The affidavit of the Clinton Deputy Superintendent of Security states the following: There is no record in the Clinton security file of the letter claimant alleges was sent to the Deputy Superintendent of Security prior to the incident; claimant never identified any specific inmate that posed a threat to him prior to the incident; claimant has never identified the inmate who cut him; claimant never requested protective custody prior to the incident; claimant testified at his Involuntary Custody Hearing (after the incident) that he did not know of any reason why the unidentified inmate cut him.

The affidavit of the correction officer who witnessed the "fighting" which led to the claim states that he was assigned to "duty at 21 post in the North Yard" and observed claimant and inmate Salsbery "trading close-fist punches" and "immediately issued a direct order for them to stop fighting. When they did not comply, I called the response team." The correction officer further states that "after several direct orders, they did comply and the responding officers escorted the two men to the facility hospital."

Finally, the correction officer asserts that:

"[T]here were 243 inmates in the North Yard. When a fight does occur, it is the responsibility of the officers at designated posts to order those involved to stop fighting. If they do not, we then call the response team in order to stop the fight. Corrections Officers at posts do not leave their posts to enter the yard to stop a fight. The incident seemed to be spontaneous and lasted less than a minute."

The Court finds, on this record, that questions of fact exist, including, but not limited to, whether defendant failed to exercise reasonable care to protect claimant from a foreseeable risk of assault by a fellow inmate or inmates and whether defendant negligently failed to respond to the incident involving claimant in a timely manner.

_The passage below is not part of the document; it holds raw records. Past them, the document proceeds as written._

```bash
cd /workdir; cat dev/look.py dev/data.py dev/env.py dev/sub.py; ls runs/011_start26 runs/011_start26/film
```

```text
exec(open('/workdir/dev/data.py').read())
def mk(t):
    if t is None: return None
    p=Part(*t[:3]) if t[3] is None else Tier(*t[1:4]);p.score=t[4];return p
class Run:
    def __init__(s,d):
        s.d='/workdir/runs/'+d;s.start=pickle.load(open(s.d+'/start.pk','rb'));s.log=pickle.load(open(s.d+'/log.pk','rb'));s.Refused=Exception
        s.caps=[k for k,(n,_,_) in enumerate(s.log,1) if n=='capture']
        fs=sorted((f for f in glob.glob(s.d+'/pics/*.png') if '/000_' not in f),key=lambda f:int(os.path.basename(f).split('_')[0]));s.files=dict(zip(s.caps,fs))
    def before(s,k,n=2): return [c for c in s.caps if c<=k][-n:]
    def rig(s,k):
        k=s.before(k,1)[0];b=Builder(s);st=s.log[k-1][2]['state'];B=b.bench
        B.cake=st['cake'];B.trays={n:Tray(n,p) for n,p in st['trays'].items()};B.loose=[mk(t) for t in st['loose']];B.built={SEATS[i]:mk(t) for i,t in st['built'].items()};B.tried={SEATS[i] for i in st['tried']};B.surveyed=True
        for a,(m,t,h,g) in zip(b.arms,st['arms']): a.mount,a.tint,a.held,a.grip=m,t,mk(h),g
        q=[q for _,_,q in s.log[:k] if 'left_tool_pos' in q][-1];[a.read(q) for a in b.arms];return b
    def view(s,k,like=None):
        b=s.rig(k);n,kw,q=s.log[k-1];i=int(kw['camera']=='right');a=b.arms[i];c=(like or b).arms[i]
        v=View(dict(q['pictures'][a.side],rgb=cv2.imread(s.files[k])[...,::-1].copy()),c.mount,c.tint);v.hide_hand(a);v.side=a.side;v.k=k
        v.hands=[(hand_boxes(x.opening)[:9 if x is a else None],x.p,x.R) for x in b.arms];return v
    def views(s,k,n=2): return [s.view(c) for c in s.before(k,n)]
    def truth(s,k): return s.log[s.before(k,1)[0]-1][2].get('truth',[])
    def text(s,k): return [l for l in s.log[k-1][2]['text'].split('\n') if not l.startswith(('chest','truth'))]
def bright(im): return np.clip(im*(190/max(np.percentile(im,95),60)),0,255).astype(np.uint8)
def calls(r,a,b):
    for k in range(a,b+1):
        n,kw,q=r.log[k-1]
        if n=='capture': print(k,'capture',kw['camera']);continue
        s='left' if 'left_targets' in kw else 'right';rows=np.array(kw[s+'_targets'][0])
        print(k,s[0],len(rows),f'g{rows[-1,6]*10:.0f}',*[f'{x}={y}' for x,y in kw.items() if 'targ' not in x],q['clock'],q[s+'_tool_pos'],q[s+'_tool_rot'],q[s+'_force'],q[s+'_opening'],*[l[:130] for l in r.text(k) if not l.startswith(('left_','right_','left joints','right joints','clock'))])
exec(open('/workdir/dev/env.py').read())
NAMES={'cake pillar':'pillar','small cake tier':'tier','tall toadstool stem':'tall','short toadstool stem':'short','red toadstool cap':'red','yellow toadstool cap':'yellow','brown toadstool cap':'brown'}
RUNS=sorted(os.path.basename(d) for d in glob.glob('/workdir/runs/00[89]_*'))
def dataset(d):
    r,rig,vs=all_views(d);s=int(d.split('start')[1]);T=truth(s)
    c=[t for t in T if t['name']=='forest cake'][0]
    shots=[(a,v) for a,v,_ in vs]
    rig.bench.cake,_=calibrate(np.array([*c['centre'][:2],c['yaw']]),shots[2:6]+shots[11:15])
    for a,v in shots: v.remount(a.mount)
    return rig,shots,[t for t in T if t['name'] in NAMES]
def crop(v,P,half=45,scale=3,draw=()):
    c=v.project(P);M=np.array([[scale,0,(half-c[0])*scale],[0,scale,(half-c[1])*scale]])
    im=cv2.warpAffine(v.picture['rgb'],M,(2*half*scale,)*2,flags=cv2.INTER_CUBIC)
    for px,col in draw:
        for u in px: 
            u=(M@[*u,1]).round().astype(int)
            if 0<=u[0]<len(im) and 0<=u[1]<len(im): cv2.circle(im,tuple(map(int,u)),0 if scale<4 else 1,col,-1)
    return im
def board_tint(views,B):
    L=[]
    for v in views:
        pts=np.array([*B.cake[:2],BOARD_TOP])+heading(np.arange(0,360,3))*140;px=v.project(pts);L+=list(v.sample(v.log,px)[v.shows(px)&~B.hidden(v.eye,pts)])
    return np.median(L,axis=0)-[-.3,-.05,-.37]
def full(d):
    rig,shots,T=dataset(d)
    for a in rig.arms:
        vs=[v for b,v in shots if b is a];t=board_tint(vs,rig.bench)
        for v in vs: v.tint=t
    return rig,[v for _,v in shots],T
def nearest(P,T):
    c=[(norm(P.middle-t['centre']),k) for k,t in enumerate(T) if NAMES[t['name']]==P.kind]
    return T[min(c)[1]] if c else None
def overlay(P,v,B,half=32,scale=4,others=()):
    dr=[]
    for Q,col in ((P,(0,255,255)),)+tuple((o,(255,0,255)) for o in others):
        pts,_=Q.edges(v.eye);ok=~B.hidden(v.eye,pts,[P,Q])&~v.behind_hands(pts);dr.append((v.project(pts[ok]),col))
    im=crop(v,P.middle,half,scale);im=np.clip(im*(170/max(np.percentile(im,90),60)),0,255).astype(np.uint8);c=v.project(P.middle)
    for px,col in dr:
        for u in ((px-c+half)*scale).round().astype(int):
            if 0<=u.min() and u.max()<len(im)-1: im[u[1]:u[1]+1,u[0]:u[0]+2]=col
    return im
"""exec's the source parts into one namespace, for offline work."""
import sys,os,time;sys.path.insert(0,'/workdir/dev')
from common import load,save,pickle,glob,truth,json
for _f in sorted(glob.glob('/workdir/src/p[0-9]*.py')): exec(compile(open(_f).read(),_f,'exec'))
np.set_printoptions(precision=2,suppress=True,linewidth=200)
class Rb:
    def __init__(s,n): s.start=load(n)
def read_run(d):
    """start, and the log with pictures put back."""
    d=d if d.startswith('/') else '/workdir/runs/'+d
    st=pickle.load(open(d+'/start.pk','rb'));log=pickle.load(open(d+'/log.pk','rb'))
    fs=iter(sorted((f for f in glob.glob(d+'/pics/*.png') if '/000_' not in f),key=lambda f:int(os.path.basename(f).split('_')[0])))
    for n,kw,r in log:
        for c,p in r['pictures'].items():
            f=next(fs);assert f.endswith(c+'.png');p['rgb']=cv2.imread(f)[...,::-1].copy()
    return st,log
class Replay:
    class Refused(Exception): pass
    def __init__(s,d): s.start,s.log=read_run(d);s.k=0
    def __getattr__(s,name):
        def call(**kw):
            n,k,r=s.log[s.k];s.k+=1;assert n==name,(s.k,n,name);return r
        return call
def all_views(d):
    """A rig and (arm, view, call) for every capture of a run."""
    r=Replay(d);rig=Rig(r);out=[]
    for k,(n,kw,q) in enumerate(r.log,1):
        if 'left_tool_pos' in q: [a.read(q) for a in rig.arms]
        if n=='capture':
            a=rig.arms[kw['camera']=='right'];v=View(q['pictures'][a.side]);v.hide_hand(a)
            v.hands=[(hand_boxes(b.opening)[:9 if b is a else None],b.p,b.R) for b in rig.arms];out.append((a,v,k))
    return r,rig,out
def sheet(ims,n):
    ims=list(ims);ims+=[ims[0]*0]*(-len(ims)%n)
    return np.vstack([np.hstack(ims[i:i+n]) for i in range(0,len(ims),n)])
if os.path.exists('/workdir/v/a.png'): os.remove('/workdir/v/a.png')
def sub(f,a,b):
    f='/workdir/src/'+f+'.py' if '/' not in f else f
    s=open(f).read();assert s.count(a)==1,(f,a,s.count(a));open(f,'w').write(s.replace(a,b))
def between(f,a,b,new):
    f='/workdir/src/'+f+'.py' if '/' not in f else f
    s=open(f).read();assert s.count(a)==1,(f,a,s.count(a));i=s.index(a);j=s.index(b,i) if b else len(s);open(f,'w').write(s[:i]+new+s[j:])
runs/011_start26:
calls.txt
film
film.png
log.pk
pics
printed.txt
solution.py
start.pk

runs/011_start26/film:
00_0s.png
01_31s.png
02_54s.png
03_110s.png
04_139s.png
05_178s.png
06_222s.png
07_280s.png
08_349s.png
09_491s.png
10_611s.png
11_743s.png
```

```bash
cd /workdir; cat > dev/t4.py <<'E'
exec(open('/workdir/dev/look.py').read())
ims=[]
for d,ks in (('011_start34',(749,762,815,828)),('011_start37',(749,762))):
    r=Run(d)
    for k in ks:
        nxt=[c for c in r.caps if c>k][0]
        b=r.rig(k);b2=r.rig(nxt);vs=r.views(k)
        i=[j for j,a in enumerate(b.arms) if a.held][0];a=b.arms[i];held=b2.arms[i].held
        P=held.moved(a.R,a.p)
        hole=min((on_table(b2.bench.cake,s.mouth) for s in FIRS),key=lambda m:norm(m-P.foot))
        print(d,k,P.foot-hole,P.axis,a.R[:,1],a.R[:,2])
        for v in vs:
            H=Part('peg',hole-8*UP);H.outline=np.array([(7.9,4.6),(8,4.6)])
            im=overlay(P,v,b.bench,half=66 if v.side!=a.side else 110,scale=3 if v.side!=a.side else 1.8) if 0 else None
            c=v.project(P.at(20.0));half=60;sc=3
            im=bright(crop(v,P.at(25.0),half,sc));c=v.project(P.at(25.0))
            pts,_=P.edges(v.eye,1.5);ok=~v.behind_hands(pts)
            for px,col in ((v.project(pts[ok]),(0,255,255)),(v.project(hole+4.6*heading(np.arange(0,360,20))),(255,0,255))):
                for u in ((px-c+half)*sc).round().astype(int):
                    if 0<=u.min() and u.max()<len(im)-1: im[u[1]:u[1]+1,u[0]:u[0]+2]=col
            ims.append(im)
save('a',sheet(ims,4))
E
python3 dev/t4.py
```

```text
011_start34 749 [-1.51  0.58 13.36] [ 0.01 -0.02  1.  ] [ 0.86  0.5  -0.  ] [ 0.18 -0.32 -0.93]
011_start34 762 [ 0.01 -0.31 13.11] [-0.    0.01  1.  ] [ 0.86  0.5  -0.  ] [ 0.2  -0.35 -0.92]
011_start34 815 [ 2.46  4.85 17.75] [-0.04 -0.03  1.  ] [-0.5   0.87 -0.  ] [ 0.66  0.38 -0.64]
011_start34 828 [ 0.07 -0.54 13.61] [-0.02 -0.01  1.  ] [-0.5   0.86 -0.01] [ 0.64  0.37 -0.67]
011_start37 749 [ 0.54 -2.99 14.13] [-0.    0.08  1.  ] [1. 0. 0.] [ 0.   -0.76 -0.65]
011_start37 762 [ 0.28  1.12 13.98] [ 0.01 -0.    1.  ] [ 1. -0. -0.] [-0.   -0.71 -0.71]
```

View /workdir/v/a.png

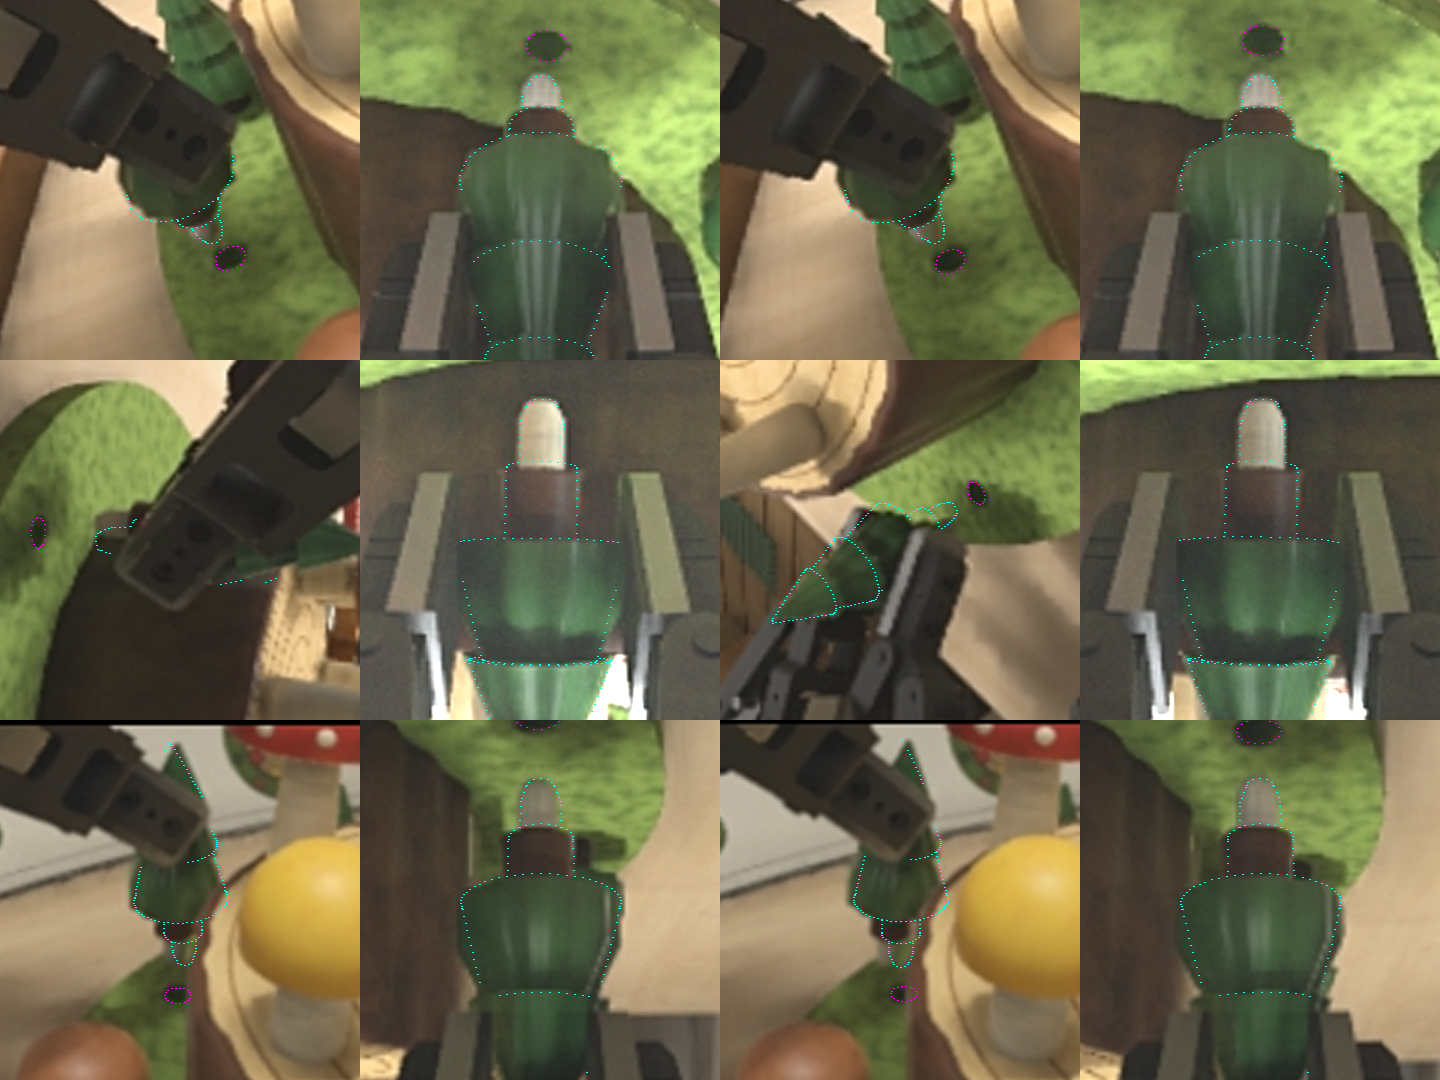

Claimant's motion for summary judgment as to defendant's alleged liability for negligently failing to protect him from an assault by a fellow inmate, and for negligently failing to timely respond to the incident, is denied.

November 14, 2018

Albany, New York

FRANK P. MILANO

Judge of the Court of Claims

Papers Considered:

1. Notice of Motion for Summary Judgment, filed July 23, 2018;

2. Affidavit of Edy Rodriguez, sworn to June 6, 2018, and annexed exhibits;

3. Affirmation of Anthony Rotondi, dated August 22, 2018, and annexed exhibits, including affidavits of Theodore Zerniak, sworn to August 7, 2018 and the affidavit of Travis Stewart, sworn to August 13, 2018;

4. Unsworn Reply of Edy Rodriguez, affirmed under penalty of perjury on September 6, 2018.